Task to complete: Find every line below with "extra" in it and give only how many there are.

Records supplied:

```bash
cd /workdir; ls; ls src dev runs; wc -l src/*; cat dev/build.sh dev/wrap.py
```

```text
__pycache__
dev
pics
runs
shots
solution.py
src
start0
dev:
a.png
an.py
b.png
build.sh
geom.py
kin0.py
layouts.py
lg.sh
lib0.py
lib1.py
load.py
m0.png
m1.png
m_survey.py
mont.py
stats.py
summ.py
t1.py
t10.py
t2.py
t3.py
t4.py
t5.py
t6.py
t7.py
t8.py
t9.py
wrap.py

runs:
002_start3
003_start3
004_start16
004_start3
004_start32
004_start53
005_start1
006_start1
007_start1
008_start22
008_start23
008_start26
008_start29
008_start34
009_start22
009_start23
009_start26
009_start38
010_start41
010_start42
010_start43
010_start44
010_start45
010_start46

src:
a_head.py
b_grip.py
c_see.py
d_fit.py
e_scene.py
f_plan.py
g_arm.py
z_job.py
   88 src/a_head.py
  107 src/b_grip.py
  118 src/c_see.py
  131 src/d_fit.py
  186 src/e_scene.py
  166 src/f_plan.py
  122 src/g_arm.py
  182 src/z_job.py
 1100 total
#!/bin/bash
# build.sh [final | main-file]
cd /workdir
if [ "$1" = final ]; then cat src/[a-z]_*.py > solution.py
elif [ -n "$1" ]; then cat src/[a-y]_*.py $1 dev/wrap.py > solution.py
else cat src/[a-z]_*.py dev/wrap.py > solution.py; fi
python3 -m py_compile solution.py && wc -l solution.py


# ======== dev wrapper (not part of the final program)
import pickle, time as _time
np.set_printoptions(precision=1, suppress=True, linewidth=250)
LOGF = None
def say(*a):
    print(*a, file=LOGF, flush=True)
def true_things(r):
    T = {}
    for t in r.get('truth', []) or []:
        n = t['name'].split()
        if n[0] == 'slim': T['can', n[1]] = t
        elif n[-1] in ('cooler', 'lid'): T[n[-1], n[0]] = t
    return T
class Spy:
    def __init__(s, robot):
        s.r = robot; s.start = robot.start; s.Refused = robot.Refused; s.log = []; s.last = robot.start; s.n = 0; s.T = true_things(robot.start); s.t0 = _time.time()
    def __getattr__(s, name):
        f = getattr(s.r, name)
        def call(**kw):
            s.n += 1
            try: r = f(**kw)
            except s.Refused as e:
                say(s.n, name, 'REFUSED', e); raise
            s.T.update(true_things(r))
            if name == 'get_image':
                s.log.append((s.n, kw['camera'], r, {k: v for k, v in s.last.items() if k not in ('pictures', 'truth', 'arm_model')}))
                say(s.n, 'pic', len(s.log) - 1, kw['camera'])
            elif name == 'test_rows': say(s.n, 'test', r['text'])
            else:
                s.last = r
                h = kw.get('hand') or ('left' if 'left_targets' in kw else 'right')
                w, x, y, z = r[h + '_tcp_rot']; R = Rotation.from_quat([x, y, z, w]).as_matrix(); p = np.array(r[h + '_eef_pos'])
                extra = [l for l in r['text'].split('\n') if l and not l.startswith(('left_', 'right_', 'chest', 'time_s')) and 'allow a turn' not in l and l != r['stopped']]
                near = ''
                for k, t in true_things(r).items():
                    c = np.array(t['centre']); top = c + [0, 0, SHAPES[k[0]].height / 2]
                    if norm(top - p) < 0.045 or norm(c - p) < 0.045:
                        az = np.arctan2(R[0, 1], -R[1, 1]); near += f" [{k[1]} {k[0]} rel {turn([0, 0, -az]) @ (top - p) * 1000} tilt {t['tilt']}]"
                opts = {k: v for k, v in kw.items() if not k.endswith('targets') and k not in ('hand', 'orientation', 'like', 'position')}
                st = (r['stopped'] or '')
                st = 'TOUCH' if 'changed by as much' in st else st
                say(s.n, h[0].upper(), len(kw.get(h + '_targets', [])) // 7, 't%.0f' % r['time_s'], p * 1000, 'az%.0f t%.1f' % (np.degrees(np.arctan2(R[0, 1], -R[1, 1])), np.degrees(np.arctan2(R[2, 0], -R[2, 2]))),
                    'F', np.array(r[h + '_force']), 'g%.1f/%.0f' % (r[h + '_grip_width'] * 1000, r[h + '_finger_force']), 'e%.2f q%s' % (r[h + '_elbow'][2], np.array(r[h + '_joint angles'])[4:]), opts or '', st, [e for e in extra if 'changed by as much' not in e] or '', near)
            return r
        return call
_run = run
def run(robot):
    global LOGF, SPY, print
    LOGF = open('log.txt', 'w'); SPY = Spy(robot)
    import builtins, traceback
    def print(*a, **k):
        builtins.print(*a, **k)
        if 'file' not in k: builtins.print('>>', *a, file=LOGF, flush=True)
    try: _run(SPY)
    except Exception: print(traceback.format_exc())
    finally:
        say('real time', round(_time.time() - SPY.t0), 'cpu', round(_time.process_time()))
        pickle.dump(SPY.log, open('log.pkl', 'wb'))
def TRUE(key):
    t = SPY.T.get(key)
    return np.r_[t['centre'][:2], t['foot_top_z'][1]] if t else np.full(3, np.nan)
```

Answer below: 2